ČEZ casts around for financing mix to support Temelín expansion

While ČEZ boasts its cash flow would be enough to fund new nuclear plants, it’s already talking about other options to help cover costs

HOT TOP|Energy & Green Biz
Chris Johnstone | 05.03.2012
Expanding Temelín will cost an estimated Kč 150 billion–Kč 200 billion; ČEZ has the cash flow, but is quietly looking around for financing (perhaps using the British, Finnish or American models)

When it comes to financing two new nuclear reactors at its Temelín site, ČEZ looks a bit like a young family with growing kids pondering how to pay for a home extension. True, combined earnings and a generous bank might just make the investment possible, but the Czech state-controlled power giant would still have to scrimp and save — leaving nothing much left over for anything else.

Amid some skepticism about its optimism — also given that ČEZ is looking around for possible partners to help meet the expected Kč 150 billion–Kč 200 billion construction bill — the company, the largest in Central Europe in terms of market capitalization, insists its own cash flow should be sufficient to meet the nuclear expansion costs.

The somewhat mixed message was repeated last week by the ČEZ chief number cruncher and effective number two, Chief Finance Officer Martin Novák. “If you calculate our cash flow through models — and of course we do this internally and have seen some external models from the big banks — we can clearly see we’re able to finance it [Temelín ] from cash flow and that capacity. But it would clearly mean that we will not be able to do many other things,” Novák said during a conference call with financial analysts.

If ČEZ does decide not to go it alone, will it look to the financing models in use by the Brits (state guarantees on prices), Finns (up-front financing from its chief customers) or Americans (charging consumers a supplement because its in the public interest)? And if the Russians prove to be the only bidders for the Temelín expansion who are willing to co-finance the project, will practical considerations override political concerns?

The British way

In spite of recent denials from Czech Minister of Industry and Trade Martin Kuba (Civic Democrat, ODS), ČEZ is involved in talks with the Czech government (which holds a near 70-percent stake in the Prague- and Warsaw-listed company) about procuring possible aid to lighten the financial burden of carrying the Temelín expansion on its own.

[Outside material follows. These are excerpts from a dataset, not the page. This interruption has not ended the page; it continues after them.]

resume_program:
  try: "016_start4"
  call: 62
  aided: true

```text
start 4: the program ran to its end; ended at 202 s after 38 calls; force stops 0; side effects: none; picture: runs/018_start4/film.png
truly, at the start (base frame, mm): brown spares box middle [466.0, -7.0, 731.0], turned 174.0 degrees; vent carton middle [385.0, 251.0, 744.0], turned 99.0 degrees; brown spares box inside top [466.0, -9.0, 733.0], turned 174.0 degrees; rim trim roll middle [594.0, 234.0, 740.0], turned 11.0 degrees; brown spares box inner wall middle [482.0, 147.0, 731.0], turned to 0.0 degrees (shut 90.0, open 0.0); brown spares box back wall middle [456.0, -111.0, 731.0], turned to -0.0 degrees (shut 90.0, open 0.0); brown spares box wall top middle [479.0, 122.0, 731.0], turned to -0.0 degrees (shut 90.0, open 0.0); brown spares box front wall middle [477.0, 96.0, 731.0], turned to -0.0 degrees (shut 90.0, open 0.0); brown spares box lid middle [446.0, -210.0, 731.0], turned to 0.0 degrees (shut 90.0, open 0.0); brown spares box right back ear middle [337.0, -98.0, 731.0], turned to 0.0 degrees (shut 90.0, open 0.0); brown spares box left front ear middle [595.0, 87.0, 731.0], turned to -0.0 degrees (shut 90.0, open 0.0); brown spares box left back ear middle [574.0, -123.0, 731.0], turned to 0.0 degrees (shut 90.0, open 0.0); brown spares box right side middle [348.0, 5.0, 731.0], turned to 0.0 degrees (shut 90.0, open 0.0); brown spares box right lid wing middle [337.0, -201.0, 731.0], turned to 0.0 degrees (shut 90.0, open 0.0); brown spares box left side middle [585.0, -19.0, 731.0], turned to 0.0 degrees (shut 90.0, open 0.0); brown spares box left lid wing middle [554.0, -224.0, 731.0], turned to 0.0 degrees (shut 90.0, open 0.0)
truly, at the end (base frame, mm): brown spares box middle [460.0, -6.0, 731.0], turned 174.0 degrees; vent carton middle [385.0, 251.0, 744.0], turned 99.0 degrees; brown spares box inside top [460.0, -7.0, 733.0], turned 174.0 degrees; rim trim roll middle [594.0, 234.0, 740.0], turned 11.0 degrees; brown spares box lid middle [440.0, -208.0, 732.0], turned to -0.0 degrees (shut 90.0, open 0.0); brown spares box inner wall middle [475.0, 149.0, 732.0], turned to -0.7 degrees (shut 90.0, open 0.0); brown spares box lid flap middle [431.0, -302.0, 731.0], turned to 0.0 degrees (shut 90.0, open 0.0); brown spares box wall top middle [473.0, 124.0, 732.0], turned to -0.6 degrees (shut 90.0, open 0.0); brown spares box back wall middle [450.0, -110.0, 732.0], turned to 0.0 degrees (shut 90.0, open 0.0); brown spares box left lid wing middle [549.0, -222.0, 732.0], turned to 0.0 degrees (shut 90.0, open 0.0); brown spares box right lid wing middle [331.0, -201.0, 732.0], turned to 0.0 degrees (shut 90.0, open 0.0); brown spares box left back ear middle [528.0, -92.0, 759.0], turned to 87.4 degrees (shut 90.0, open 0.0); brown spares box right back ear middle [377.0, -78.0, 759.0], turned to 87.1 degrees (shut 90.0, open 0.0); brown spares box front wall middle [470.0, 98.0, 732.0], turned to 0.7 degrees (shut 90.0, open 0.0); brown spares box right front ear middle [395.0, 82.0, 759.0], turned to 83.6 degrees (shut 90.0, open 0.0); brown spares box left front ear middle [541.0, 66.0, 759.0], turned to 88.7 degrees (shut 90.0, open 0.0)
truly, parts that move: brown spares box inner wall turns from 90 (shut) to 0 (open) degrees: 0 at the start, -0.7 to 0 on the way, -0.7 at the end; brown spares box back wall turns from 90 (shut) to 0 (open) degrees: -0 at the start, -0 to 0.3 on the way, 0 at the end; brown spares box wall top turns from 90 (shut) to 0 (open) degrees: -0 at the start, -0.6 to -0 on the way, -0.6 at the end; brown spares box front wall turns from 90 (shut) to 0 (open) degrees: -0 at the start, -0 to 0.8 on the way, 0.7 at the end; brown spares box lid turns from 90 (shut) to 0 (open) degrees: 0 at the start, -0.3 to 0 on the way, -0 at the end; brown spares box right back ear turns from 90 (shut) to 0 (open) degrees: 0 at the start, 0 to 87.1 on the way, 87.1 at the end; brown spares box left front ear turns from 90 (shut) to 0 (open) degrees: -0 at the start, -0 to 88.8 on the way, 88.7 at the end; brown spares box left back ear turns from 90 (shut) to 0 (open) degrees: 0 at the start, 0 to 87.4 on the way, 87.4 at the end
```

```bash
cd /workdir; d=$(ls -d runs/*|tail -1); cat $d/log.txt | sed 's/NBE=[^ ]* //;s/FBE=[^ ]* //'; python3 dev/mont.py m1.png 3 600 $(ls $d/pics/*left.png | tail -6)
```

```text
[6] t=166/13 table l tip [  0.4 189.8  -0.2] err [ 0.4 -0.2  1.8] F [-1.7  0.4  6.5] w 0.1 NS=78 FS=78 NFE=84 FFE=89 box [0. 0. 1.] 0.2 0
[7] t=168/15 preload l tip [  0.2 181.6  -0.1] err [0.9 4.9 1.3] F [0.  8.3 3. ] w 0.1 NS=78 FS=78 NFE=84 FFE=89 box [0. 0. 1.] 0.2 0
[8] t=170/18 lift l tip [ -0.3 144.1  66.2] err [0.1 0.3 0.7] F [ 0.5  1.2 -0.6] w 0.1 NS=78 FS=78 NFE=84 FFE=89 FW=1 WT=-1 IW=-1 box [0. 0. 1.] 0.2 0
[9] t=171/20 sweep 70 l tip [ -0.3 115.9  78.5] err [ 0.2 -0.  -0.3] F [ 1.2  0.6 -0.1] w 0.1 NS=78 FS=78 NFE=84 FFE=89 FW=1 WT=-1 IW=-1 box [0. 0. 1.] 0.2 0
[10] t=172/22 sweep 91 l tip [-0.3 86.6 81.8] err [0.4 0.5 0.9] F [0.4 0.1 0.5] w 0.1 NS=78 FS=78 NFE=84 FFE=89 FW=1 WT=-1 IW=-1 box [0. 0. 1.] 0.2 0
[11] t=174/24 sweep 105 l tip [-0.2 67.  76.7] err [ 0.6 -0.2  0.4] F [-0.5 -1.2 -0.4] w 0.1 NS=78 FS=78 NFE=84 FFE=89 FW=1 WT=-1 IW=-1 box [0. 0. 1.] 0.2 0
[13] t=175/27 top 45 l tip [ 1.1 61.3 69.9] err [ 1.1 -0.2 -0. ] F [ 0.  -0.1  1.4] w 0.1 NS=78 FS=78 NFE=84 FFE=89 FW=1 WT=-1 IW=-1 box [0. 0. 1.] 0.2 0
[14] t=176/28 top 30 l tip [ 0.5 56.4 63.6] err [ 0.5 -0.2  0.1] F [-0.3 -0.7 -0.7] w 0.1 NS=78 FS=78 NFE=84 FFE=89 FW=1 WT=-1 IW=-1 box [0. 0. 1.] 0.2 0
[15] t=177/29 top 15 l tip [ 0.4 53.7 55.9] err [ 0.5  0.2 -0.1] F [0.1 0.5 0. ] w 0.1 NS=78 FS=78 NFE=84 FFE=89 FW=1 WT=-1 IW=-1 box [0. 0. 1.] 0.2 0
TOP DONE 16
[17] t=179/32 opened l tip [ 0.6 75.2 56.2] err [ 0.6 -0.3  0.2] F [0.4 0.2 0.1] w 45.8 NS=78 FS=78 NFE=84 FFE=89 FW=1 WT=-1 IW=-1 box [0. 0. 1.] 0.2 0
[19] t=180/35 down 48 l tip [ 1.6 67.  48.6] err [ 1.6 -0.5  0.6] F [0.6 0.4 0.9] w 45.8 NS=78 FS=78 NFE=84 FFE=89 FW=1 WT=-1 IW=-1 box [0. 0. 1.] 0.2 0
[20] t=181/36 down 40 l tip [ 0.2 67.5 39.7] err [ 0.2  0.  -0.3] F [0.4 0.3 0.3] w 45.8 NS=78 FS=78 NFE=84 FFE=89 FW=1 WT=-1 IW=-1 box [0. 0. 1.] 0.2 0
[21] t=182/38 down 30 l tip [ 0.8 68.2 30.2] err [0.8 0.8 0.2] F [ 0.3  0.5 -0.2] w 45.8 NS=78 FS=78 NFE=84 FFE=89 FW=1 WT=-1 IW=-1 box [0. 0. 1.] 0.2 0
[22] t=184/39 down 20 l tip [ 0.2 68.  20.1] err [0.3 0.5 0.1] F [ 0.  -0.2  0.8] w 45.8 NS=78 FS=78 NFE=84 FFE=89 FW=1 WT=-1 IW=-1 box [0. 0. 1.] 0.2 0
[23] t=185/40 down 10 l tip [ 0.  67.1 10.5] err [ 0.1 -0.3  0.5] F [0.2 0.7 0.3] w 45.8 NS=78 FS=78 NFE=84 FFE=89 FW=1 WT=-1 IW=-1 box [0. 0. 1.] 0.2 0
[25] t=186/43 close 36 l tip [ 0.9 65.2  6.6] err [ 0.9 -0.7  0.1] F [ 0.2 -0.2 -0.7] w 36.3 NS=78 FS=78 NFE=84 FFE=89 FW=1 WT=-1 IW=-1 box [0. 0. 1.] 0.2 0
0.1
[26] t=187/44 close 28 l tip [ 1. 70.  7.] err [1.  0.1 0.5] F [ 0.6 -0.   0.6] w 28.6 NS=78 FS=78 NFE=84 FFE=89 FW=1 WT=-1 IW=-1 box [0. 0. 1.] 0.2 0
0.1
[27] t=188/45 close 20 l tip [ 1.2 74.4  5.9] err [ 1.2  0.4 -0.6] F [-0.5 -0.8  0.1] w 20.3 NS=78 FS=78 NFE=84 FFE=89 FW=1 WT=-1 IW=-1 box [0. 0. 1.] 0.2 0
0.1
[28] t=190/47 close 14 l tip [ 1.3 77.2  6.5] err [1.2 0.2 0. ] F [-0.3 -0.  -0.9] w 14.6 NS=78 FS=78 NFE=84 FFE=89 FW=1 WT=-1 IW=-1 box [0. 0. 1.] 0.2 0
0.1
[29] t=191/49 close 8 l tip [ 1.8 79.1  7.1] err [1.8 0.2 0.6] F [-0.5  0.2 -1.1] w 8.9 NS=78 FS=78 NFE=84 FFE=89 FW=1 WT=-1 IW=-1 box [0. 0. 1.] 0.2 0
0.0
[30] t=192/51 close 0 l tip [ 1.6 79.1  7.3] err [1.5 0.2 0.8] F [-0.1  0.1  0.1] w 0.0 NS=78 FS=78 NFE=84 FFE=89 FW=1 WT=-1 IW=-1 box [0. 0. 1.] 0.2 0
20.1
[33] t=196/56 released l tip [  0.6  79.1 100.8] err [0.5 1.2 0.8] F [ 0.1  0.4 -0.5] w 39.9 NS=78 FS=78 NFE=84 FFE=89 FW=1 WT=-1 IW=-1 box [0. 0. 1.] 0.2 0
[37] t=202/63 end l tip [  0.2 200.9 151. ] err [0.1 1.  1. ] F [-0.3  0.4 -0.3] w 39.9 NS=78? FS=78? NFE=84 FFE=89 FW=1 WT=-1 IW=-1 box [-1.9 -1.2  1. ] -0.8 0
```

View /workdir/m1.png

ČEZ’s Martin Novák says internal financing is possible, but would mean there would be no money for other projects

The favored financing model has only just been rolled out in Britain, with a view to spawning a new generation of privately built nuclear power plants, a high-ranking ČEZ source close to the talks told Czech Position. In the UK, support comes in the form of a state-guaranteed set price for nuclear-produced electricity.

Under the scheme, the nuclear plant operator pays the state if market prices climb above the guaranteed level but is funded from state coffers if the price slips below. The British government also promises a steadily rising price for carbon emissions allowances, which help to make nuclear-produced power more economic compared with more carbon-polluting alternatives (such as coal).

The British model of support has already spurred a joint venture between German power giants E.ON and RWE, called Horizon Nucler Power, to announce plans for new nuclear capacity of around 6,000 MW by 2025 — two to three times the size of the planned Temelín expansion.

‘We are waiting to see how this works out, for instance if there are any problems with this from the European Commission.’

“We are waiting to see how this works out, for instance if there are any problems with it from the European Commission,” the ČEZ top manager, who asked not to be indentified, told Czech Position. As Novák told the curious investment analysts last week, “nothing in this respect has yet been nailed down.”

‘Nuclear revival’ fizzles

Whatever ČEZ’s boasts about cash flow and its relatively low debt ratio compared with its European peers, the much-vaunted worldwide “nuclear revival” has not happened as forecast. Building new nuclear plants is still an incredibly expensive process, requiring big up-front investments and delivering reasonable returns only if the plants are used at full capacity and throughout their long lives.

“Financing is a big problem in blocking a nuclear renaissance,” commented Mike Kirst, nuclear construction company Westinghouse’s vice president for Europe, the Middle East and Africa. “People talk about Fukushima. But here in Europe there are so many countries that want to go ahead and build nuclear plants — but come across problems with covering the costs,” he said, referring to the accident at the Japanese nuclear plant just over a year ago.

Instead of construction costs coming down over time, they have actually soared to levels that make building nuclear plants a prohibitive investment now for all but the most well-heeled power companies — or those offered considerable and generous support, such as full state backing, and soft financing.

That means the price tag for Temelín 3 and 4 will be the fundamental factor in whether the biggest Czech construction project of the decade proceeds or the plans are shelved. Other aspects can only partly remove some risk from such an ambitious project and marginally move the construction decision up or down the likelihood scale.

Marriages of convenience

As ČEZ itself admits, partnership is a promising avenue to cut the costs and risks of Temelín expansion. It has even contracted French-based international bank BNP Paribas to help find energy partners who might be willing to pair up with it, probably from Europe but Asian brides are not being excluded.